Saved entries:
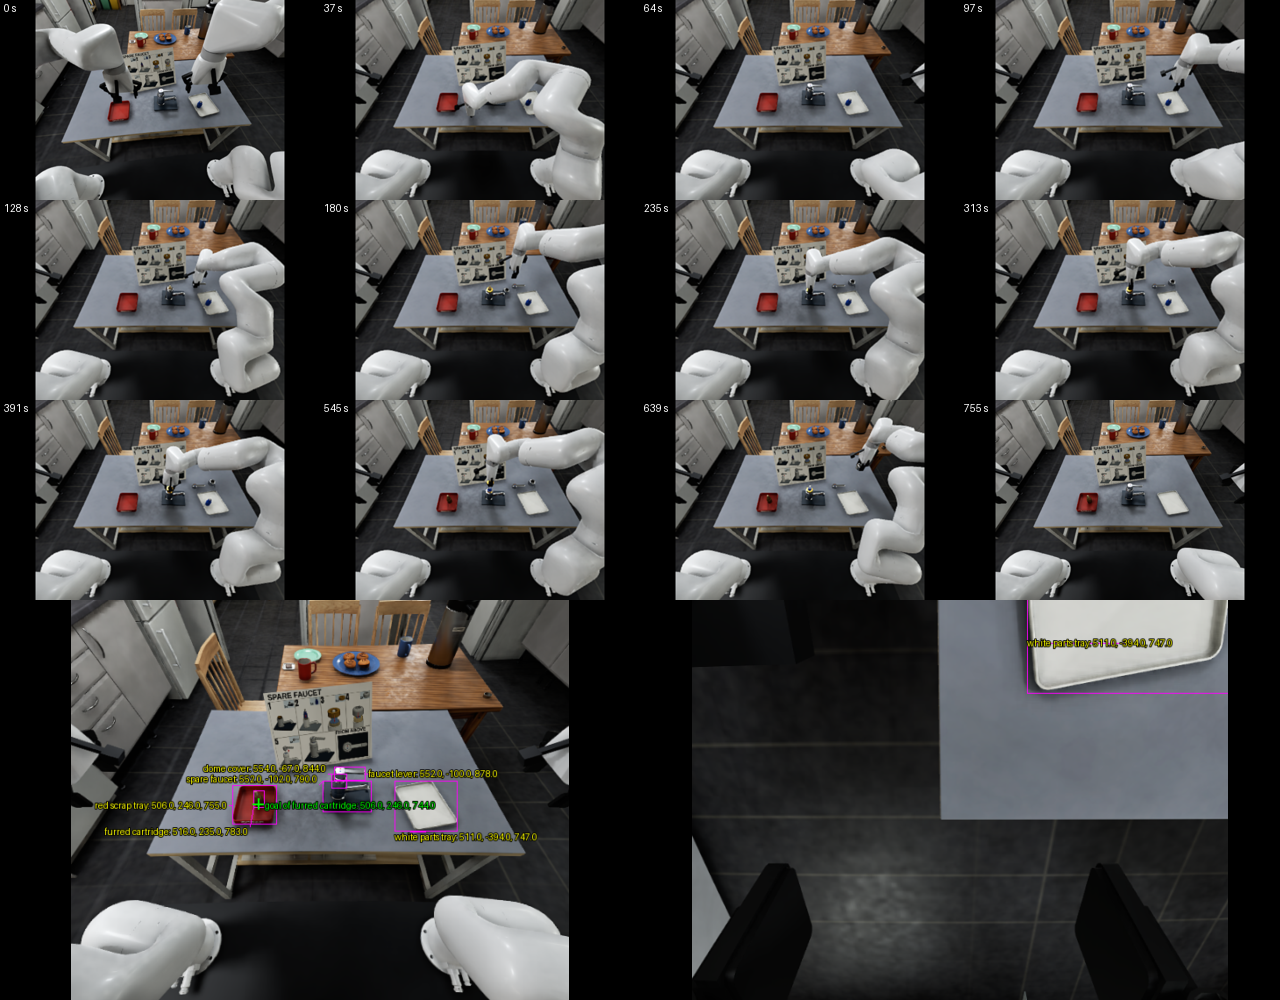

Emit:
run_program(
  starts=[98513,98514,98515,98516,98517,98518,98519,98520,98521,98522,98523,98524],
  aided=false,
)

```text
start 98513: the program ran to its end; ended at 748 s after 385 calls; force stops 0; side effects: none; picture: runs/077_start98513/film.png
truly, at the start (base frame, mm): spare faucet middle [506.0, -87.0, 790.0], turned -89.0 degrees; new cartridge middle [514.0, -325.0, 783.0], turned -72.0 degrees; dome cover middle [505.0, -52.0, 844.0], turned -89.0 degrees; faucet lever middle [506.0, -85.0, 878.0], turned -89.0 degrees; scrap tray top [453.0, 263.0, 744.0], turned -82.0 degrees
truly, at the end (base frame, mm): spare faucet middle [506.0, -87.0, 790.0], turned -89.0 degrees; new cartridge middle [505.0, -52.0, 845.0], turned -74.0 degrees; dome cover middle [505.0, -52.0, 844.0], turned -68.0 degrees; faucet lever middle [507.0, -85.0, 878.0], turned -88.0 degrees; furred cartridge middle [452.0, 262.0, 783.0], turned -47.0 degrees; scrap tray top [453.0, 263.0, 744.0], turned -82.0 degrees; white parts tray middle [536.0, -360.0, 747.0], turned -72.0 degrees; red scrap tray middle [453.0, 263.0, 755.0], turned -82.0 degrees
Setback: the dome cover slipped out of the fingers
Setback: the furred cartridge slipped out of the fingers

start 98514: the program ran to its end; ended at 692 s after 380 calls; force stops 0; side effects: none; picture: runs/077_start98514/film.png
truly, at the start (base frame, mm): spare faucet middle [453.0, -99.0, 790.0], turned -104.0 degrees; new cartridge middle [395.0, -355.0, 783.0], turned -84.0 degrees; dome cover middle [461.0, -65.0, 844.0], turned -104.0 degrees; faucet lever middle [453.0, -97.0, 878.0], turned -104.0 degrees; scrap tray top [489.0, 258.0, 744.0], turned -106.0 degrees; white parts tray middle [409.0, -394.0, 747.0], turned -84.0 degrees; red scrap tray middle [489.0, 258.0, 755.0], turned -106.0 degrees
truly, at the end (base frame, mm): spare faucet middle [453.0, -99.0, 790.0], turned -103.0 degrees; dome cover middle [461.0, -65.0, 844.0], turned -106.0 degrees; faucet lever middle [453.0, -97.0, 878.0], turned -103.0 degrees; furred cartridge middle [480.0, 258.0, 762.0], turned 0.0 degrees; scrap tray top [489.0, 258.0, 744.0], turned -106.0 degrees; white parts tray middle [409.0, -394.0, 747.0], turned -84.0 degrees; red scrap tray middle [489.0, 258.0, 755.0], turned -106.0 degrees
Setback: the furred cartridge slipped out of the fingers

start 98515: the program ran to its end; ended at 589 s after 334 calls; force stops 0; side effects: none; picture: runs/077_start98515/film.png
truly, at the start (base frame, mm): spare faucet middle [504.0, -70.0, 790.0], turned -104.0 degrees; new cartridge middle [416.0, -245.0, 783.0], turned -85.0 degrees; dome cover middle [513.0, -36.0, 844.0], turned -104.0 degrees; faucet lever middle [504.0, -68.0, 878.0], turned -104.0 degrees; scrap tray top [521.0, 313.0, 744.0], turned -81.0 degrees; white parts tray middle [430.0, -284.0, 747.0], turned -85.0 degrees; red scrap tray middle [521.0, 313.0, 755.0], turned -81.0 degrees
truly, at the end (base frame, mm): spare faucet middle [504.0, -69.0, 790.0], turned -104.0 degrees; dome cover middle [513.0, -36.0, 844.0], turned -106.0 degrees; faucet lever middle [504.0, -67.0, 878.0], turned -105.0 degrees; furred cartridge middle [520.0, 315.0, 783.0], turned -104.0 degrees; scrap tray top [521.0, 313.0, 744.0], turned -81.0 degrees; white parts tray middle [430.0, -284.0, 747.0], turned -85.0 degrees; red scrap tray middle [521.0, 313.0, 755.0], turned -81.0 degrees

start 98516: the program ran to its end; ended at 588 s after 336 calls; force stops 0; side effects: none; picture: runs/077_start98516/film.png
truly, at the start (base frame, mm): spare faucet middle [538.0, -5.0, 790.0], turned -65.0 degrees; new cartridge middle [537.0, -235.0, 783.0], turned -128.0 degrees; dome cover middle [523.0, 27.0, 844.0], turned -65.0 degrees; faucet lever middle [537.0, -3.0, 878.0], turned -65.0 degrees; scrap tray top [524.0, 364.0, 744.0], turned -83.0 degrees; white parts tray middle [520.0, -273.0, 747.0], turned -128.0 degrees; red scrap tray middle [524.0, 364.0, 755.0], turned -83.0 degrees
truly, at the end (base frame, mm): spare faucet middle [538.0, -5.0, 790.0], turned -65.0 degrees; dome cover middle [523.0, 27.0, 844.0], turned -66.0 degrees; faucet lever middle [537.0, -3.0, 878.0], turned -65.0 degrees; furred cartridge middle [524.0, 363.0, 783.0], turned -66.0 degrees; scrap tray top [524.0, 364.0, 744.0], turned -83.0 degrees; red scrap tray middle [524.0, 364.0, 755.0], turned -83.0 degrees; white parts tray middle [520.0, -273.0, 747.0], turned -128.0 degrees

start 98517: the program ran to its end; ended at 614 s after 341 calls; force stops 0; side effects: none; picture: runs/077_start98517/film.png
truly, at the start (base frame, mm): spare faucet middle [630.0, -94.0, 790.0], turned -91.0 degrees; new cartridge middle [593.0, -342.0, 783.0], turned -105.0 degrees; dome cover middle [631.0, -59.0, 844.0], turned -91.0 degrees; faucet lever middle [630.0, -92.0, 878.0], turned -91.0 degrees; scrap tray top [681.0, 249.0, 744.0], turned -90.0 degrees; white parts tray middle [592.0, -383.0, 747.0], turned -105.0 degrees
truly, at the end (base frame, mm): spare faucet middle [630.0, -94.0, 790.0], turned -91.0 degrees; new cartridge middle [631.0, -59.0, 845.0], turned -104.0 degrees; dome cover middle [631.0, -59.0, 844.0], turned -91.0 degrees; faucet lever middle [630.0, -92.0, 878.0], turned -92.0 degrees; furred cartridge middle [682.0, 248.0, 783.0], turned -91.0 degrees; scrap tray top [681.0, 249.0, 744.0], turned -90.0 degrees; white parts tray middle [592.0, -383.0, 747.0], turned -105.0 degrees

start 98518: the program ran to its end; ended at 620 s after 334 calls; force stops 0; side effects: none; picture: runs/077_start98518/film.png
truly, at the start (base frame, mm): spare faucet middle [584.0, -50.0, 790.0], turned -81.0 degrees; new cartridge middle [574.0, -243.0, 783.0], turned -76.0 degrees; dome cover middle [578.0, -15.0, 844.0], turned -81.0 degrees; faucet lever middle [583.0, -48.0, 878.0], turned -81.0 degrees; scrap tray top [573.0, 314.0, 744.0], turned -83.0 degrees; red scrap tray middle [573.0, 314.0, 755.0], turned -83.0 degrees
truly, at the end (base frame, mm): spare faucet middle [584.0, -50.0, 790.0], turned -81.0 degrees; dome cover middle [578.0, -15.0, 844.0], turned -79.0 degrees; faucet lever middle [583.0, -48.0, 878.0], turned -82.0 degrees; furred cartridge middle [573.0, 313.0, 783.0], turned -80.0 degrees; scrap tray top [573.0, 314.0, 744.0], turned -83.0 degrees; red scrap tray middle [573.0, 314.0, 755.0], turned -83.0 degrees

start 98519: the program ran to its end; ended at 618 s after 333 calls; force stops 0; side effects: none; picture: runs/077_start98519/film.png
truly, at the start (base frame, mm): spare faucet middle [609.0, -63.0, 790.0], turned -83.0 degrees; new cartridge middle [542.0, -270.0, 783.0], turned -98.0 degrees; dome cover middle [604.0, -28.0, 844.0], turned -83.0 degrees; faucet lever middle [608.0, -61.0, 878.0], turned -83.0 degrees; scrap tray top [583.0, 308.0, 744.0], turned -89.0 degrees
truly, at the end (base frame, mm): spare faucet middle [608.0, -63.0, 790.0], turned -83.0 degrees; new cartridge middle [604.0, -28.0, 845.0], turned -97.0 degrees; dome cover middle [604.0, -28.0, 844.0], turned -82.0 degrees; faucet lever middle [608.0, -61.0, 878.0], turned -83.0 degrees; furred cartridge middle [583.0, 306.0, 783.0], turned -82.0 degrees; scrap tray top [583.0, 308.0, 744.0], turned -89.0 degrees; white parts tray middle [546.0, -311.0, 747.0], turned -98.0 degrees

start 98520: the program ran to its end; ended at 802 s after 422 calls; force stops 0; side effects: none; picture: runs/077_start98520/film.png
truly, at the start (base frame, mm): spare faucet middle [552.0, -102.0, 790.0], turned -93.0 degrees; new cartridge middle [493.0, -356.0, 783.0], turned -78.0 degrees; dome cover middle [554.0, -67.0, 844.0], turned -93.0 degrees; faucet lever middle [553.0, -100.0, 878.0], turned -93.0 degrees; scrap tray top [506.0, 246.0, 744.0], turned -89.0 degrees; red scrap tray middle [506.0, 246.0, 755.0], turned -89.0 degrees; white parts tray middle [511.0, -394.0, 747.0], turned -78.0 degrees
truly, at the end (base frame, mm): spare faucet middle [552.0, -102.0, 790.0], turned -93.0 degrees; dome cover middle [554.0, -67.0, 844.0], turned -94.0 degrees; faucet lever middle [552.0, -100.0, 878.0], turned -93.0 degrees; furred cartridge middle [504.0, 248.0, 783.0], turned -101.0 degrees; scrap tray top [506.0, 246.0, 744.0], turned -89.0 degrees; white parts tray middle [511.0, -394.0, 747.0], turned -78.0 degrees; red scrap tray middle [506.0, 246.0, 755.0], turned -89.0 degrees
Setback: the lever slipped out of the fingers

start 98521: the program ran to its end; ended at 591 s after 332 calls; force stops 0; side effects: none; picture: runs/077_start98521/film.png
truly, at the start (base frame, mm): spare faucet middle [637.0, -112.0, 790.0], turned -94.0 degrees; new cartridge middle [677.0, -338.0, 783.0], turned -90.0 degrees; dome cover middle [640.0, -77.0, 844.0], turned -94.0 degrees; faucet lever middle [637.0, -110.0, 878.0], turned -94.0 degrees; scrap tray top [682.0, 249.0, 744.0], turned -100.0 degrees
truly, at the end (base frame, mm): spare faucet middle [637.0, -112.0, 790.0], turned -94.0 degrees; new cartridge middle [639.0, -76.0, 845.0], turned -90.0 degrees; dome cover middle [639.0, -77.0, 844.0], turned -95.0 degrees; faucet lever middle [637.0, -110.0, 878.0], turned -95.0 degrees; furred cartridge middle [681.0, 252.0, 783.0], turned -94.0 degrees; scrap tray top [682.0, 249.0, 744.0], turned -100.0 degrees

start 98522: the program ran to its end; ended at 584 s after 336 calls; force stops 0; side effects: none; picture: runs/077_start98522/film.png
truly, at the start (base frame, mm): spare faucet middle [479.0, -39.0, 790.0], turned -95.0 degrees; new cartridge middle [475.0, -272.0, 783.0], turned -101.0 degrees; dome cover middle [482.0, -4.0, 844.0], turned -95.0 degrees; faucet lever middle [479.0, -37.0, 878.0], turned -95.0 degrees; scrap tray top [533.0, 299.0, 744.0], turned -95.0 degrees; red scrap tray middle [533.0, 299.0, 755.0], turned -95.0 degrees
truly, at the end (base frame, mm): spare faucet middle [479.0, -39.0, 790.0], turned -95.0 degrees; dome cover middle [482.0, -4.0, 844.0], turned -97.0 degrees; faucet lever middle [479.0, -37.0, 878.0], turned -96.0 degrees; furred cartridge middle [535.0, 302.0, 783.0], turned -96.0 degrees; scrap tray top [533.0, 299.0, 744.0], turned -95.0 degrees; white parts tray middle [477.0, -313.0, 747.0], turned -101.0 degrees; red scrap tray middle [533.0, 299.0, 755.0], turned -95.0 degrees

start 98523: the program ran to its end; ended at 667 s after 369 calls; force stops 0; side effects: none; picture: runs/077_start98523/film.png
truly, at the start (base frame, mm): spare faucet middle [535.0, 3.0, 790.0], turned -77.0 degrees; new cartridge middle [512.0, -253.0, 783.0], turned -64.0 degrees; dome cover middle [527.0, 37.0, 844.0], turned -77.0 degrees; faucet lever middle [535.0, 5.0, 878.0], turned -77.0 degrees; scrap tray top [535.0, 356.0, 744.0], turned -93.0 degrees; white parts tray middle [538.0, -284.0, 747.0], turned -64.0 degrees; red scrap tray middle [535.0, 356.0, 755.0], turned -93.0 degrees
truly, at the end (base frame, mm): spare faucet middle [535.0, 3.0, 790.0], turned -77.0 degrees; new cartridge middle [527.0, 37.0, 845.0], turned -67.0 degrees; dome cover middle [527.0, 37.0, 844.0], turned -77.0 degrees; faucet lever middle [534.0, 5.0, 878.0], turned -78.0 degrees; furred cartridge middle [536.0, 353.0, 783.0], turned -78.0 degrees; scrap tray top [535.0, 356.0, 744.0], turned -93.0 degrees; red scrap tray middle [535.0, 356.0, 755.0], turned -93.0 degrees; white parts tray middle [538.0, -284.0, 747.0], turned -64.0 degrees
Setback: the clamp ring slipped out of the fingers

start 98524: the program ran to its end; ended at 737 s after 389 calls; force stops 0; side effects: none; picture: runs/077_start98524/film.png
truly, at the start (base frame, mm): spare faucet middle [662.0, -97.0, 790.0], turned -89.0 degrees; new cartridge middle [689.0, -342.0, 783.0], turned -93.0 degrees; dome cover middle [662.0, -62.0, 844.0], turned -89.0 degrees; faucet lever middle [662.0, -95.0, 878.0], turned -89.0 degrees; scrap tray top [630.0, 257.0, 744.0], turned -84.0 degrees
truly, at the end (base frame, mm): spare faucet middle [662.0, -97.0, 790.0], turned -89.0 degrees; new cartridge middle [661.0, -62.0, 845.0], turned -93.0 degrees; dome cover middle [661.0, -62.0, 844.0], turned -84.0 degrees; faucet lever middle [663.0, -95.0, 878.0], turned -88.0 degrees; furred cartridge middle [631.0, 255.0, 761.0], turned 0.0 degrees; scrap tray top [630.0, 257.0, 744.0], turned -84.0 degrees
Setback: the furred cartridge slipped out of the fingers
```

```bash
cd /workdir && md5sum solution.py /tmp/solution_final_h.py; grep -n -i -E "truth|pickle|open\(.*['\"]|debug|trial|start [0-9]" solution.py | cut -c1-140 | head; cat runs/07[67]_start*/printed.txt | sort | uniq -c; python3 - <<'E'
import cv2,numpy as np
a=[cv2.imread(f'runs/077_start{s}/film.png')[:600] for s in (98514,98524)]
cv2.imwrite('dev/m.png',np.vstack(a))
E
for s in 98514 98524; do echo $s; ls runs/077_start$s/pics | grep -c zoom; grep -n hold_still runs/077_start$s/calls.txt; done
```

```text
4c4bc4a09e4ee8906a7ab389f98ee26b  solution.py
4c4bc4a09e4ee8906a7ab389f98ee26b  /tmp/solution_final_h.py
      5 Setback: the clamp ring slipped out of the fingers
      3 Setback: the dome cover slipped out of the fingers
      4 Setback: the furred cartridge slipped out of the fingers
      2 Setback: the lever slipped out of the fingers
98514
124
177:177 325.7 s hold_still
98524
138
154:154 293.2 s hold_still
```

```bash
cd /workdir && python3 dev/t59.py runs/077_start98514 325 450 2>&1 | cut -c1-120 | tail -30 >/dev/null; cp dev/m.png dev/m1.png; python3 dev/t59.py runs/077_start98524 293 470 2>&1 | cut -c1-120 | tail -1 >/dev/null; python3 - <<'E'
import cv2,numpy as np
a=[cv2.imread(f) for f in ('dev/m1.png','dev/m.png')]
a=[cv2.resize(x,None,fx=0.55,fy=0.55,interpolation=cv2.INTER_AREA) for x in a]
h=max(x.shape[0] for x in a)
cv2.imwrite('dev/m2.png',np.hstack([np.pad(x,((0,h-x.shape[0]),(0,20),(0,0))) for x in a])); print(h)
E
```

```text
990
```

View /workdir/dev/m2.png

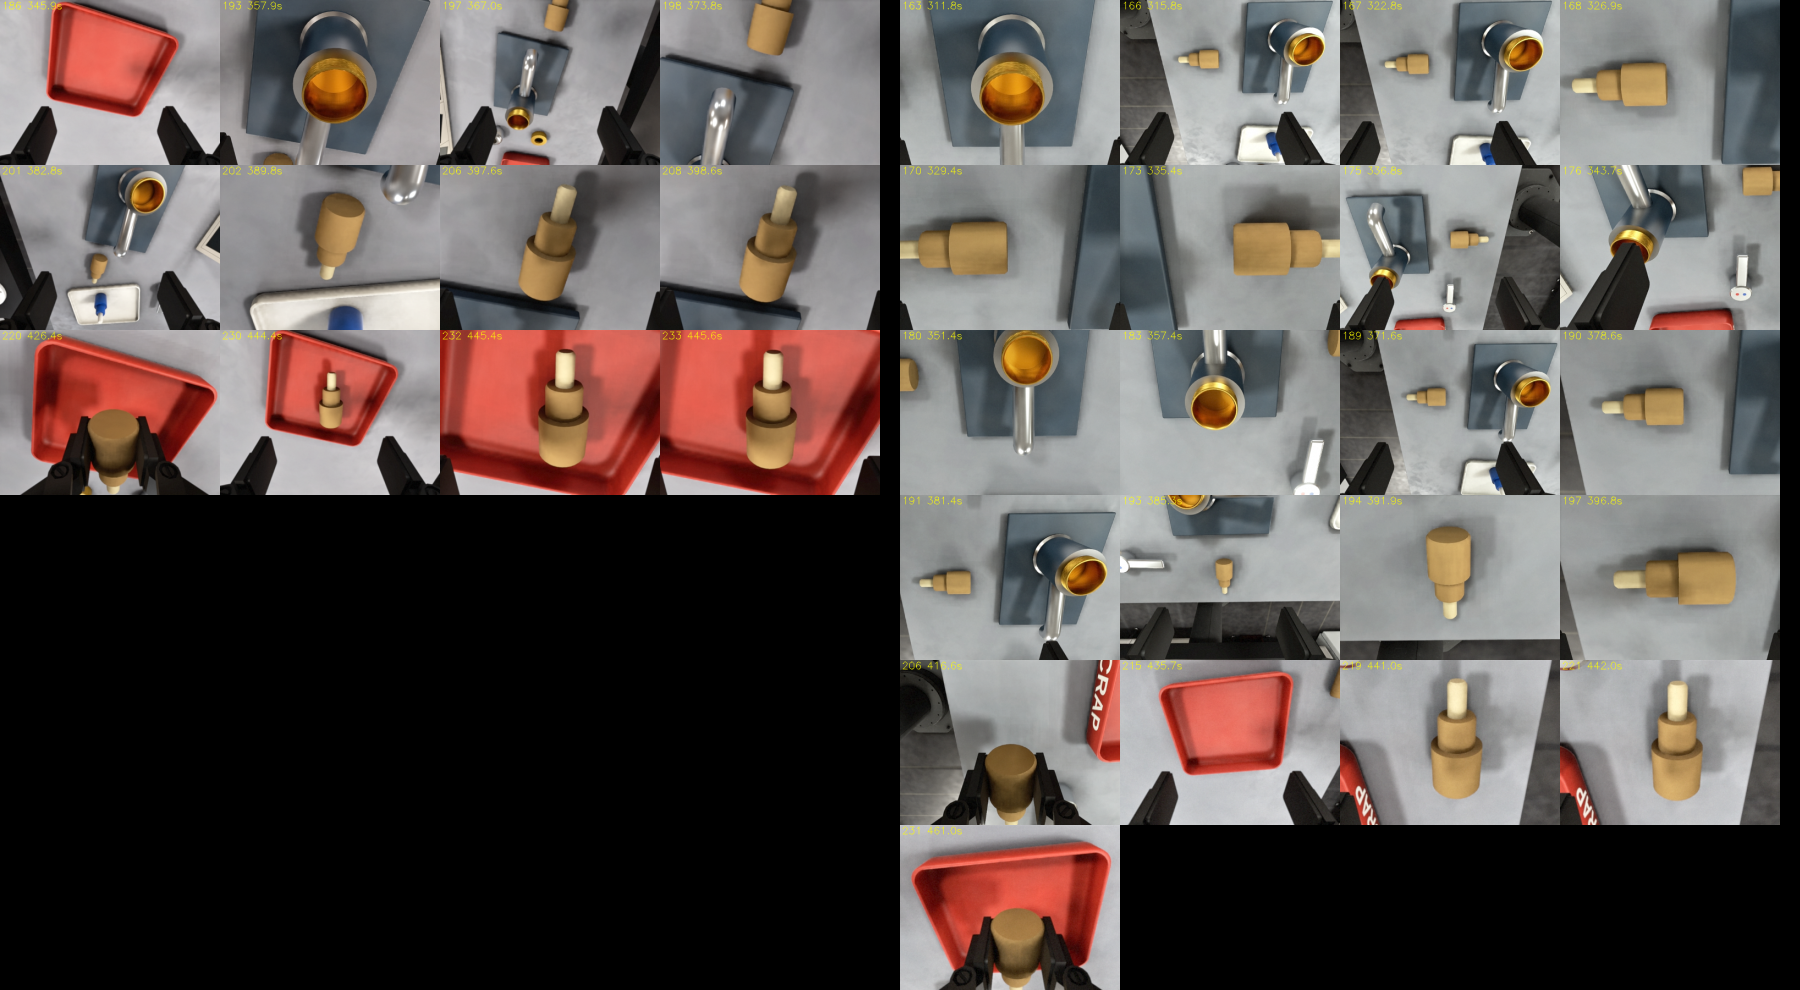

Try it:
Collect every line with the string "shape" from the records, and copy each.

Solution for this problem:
h=max(x.shape[0] for x in a)
cv2.imwrite('dev/m2.png',np.hstack([np.pad(x,((0,h-x.shape[0]),(0,20),(0,0))) for x in a])); print(h)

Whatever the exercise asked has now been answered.